Nach fast eineinhalb Jahrzehnten haben sich diese Politik und ihre Auswirkungen in vier Hauptteilen entfaltet. Zunächst war da das Chaos der Finanzkrise, das zu einer sogenannten „Notfallreaktion“ führte. Dann kam die Abhängigkeit der Märkte vom Zentralbankgeld. Darauf folgte eine politische Reaktion, welche die Zentralbanken dazu brachte, sich auf das nächste Chaos einzustellen. Schließlich haben wir eine Metamorphose erreicht - nicht nur in der Geldpolitik, sondern in einer breiten, neuen Realität.

Die Hilfen der Zentralbank trieben und treiben die Banken und Märkte in die Höhe und sorgen dafür, dass öffentliche und private Schulden in Rekordhöhe aufgenommen wurden. Diese Bedingungen lösten eine Welle der Anhäufung von Reichtum ohne Rechenschaftspflicht aus.
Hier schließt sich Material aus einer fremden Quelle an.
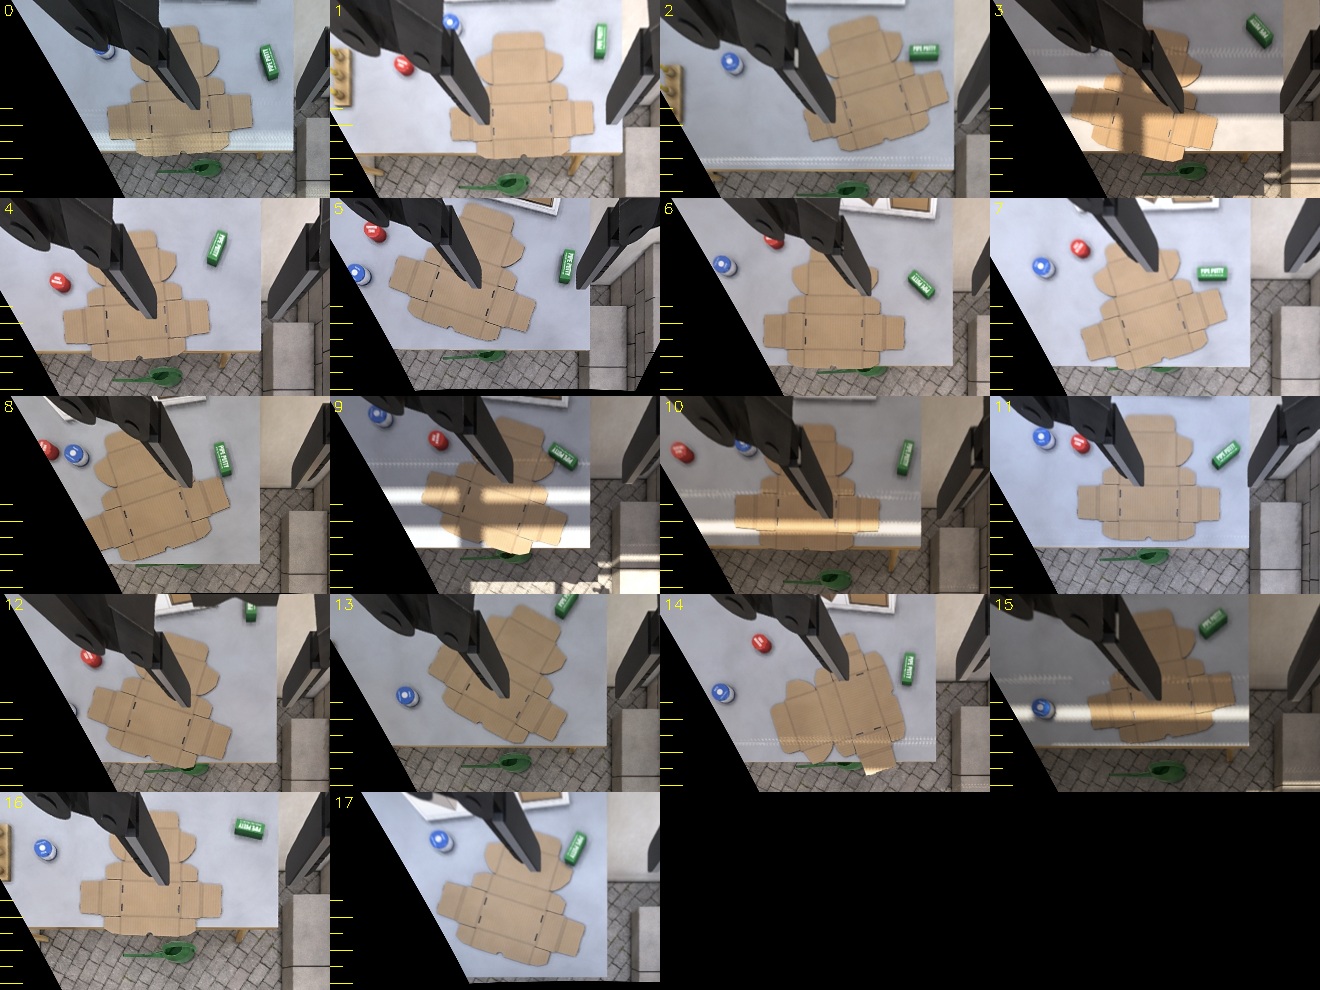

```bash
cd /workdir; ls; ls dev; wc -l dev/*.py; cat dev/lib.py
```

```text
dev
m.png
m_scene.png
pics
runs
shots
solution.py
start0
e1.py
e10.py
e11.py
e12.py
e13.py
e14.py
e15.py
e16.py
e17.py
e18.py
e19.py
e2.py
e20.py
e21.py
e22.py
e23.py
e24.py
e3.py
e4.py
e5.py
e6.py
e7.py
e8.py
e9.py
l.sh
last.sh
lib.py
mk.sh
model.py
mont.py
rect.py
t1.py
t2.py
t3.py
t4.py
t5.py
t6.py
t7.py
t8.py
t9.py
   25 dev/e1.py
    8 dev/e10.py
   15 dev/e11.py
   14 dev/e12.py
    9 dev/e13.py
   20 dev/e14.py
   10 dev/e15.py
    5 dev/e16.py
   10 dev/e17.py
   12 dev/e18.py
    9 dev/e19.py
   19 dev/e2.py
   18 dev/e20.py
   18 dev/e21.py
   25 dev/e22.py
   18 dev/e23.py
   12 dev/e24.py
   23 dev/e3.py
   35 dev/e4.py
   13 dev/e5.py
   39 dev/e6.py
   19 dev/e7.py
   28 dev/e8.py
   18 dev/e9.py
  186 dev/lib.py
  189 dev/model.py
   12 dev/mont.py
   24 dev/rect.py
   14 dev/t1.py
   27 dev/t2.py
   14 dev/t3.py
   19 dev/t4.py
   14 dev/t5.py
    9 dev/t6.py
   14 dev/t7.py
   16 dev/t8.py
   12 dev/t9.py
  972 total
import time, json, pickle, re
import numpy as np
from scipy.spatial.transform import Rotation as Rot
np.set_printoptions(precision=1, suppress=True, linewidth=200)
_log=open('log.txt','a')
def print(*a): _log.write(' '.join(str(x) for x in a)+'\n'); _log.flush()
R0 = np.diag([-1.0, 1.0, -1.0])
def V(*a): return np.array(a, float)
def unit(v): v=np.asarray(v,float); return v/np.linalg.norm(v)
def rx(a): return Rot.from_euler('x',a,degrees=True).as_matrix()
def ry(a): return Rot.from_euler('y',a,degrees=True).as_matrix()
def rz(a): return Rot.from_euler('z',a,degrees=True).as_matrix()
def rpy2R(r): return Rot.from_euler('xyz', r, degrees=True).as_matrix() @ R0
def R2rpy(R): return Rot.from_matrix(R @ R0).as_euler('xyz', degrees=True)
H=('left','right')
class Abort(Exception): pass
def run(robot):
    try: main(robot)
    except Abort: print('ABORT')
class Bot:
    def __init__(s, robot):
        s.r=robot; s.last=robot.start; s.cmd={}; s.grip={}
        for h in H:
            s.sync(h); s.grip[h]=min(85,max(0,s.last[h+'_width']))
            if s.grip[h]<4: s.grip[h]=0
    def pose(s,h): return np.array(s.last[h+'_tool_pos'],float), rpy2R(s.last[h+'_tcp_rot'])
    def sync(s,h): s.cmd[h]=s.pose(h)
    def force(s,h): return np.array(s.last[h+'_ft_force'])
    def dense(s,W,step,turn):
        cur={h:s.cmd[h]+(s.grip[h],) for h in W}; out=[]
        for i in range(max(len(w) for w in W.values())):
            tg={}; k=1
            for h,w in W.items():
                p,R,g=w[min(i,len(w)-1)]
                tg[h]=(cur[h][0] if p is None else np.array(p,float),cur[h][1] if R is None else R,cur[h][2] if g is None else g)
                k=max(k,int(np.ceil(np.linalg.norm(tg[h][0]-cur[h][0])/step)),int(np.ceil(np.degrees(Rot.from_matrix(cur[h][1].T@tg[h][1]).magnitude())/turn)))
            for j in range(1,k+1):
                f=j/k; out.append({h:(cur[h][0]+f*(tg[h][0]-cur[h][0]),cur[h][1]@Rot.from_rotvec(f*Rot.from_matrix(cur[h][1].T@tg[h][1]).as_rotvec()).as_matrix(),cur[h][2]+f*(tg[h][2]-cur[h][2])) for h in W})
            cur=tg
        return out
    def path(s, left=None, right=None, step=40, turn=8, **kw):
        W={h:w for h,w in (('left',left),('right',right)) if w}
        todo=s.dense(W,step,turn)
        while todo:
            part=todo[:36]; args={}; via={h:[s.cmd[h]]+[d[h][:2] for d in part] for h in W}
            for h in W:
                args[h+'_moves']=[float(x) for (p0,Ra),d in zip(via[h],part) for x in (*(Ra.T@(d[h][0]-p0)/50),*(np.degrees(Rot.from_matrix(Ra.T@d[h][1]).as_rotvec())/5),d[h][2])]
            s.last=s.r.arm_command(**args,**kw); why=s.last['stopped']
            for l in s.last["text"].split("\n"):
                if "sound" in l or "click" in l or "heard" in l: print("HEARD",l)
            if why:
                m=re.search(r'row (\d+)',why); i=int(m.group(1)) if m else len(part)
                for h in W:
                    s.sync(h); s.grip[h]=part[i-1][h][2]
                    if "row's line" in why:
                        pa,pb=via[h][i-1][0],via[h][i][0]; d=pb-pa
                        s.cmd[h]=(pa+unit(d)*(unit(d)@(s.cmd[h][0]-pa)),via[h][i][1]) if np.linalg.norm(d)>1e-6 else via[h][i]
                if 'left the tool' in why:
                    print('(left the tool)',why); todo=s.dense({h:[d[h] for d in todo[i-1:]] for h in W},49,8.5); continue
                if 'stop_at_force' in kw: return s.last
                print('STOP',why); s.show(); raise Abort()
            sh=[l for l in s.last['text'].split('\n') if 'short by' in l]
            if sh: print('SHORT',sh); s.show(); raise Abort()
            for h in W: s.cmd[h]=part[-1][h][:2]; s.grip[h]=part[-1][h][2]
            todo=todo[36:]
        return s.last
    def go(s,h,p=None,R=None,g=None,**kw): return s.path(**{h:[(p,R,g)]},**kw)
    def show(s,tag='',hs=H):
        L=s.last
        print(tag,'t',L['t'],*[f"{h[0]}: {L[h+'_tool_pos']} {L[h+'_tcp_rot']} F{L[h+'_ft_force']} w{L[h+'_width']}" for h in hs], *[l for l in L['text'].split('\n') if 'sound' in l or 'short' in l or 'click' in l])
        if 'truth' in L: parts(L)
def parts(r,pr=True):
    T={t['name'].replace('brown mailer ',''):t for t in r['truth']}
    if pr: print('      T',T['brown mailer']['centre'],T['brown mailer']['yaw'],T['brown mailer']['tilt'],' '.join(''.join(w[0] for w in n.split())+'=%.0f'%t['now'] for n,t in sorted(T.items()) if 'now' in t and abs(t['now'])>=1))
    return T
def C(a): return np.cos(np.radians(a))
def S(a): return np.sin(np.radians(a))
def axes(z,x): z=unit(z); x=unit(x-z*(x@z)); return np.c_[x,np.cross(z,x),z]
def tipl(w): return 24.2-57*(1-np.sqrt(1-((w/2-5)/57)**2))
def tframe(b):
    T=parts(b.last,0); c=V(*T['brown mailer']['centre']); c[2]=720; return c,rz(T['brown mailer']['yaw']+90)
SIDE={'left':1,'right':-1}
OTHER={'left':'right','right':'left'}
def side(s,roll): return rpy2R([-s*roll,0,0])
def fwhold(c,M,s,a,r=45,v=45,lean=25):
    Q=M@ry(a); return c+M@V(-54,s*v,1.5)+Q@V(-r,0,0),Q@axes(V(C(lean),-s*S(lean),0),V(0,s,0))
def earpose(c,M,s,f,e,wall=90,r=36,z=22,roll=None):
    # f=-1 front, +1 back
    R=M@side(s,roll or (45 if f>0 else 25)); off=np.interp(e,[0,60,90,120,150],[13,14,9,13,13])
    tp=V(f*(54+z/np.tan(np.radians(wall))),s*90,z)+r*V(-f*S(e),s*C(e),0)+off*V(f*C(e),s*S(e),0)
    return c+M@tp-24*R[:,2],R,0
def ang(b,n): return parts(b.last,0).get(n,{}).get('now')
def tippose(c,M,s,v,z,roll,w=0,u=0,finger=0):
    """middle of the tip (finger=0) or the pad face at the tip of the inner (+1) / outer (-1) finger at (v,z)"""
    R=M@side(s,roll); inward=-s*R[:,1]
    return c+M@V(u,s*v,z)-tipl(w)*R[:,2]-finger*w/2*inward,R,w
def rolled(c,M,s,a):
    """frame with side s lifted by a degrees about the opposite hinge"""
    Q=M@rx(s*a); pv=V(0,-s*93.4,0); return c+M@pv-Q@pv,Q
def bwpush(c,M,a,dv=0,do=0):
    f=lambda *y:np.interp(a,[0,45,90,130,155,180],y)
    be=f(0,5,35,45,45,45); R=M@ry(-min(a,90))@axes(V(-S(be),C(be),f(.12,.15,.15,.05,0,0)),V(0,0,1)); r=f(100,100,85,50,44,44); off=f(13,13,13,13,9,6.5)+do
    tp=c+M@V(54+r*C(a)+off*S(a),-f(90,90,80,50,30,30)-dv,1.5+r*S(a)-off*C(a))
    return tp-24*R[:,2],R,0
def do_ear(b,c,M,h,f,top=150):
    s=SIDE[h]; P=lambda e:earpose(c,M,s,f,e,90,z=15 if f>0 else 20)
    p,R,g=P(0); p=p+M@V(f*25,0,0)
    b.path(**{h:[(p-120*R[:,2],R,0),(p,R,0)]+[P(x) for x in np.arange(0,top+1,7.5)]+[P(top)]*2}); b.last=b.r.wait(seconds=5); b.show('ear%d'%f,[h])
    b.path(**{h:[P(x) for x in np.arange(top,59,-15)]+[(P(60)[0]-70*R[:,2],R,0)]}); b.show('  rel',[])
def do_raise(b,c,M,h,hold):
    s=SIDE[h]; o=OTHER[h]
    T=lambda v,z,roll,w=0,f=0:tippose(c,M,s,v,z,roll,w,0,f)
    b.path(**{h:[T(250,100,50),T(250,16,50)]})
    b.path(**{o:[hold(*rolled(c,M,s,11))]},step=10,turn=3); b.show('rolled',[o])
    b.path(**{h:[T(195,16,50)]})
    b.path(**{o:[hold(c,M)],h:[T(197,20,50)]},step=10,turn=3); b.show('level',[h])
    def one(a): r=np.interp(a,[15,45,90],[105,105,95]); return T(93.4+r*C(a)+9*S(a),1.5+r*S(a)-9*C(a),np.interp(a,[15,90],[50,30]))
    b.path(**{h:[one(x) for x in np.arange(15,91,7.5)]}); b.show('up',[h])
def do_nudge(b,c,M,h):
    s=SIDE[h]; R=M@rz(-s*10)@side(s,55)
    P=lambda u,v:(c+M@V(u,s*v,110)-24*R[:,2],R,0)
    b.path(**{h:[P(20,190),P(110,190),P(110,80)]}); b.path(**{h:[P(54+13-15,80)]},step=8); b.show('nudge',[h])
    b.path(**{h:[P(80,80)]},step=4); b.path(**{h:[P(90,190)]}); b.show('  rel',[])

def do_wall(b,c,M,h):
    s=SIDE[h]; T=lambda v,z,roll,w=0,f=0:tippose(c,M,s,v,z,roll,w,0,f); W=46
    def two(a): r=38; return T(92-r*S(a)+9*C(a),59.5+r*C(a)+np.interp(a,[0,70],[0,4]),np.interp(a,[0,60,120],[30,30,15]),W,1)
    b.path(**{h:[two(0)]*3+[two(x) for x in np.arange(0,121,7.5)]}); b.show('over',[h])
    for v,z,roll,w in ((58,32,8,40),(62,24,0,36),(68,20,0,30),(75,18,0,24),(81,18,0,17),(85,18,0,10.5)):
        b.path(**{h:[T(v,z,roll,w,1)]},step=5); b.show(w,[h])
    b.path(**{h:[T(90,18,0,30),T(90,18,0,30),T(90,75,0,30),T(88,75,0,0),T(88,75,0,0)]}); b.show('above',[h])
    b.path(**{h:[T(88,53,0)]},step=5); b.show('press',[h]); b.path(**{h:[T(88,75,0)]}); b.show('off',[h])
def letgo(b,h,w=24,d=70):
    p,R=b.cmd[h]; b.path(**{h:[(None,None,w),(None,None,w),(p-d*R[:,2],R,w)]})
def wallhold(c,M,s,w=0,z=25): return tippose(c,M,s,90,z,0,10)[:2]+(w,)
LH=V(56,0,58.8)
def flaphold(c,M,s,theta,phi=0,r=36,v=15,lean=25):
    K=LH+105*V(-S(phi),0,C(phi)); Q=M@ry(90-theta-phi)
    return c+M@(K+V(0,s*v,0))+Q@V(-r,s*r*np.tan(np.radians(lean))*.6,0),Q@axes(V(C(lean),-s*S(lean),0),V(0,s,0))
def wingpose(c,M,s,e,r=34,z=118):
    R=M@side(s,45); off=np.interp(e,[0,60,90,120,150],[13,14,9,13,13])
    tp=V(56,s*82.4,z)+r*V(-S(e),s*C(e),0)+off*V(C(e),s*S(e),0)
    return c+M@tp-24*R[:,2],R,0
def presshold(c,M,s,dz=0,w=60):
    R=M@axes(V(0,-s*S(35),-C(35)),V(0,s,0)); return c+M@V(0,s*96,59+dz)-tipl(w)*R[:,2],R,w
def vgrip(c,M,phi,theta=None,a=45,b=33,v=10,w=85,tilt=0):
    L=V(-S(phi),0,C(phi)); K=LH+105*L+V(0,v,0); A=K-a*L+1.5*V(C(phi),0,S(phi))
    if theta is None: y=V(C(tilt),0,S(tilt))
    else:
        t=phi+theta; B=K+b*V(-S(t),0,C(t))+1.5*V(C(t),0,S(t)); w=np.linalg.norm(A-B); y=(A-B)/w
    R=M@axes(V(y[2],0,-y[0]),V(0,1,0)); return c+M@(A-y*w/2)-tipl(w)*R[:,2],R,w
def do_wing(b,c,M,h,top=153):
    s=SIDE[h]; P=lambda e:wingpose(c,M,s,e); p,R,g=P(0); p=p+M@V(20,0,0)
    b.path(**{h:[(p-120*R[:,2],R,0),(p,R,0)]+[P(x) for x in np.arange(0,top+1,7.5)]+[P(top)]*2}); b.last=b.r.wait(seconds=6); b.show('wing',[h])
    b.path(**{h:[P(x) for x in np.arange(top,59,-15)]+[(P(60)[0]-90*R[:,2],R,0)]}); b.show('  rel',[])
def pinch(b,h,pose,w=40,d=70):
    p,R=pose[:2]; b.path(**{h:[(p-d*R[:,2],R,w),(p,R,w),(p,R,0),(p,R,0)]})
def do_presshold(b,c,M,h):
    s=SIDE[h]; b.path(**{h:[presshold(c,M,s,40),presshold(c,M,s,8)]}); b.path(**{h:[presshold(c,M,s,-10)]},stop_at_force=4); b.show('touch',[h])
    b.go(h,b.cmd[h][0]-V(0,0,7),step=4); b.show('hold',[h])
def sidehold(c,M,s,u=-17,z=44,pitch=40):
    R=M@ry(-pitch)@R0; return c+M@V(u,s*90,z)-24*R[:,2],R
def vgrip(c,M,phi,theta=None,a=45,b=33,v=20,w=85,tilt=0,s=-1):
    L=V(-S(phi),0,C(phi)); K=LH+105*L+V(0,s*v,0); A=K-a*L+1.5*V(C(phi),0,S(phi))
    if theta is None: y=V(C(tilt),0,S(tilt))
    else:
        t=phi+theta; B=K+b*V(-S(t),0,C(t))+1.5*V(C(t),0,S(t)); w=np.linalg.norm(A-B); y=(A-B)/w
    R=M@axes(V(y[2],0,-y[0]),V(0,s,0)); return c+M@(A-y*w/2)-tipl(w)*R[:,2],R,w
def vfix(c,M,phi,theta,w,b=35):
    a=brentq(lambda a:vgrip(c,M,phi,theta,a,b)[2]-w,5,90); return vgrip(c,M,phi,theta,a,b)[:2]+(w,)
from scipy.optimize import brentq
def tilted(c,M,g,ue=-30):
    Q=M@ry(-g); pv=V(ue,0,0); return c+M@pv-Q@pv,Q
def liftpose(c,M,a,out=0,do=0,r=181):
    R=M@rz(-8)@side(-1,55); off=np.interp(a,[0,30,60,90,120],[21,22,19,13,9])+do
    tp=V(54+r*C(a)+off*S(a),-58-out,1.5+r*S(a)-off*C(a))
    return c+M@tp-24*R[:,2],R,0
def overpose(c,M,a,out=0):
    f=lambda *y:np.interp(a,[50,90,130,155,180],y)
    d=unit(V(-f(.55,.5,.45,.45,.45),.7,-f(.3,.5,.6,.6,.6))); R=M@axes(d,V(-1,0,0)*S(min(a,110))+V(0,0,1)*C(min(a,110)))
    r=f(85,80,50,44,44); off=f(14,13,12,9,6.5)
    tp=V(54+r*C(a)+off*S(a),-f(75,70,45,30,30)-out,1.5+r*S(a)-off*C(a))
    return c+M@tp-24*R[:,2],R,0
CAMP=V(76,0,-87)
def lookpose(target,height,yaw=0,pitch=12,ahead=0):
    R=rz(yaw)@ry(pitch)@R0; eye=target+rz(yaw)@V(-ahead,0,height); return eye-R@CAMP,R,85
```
Die Zentralbanken konnten zwar die Märkte mit Geld überschwemmen, aber nicht kontrollieren, wie es ausgegeben wurde bzw. wird. Sie konnten mit finanzieller Alchemie eingreifen, hatten aber keine Befugnis, durchzusetzen, dass die zusätzlichen Schulden jemals durch Wirtschaftswachstum zurückgezahlt werden konnten. Die bloße Existenz dieser Schulden wurde für Regierungen in aller Welt zu einer bequemen Ausrede, um die Haushalte zu kürzen und die öffentlichen Ausgaben in Bereichen wie medizinische Versorgung, Bildung, Umschulung von Arbeitnehmern und Infrastruktur zu reduzieren. Unternehmen, die sich massiv verschuldeten, gingen dazu über, Arbeitsplätze zu streichen, die Arbeitszeit zu verlängern und Leistungen zu kürzen, um dies zu kompensieren. Während die Aktionäre von den Interventionen der Zentralbanken profitieren, wurden und werden die Arbeitnehmer zurückgelassen und ausgepresst.

Die Finanzkrise von 2008 hat die Macht der wichtigsten Zentralbanken gestärkt. Was damals begann, war eine Art geldpolitische Dominanz der Zentralbanken. Die Epoche läutete eine Philosophie der ungebremsten Geldschöpfung und Geldmengenausweitung ein, die nun unumkehrbar ist. Ohne das billige Geld, das einer Oase in der Wüste gleichkommt, wären der Bankensektor, die Finanzmärkte und die öffentlichen Systeme, die sich auf sie stützen, zusammengebrochen. Während die Menschen in der Realwirtschaft an den Rändern gestützt wurden, floss der Großteil des Geldes von den Zentralbanken und Regierungen nach oben in Finanzanlagen und nicht nach außen in die Wirtschaft.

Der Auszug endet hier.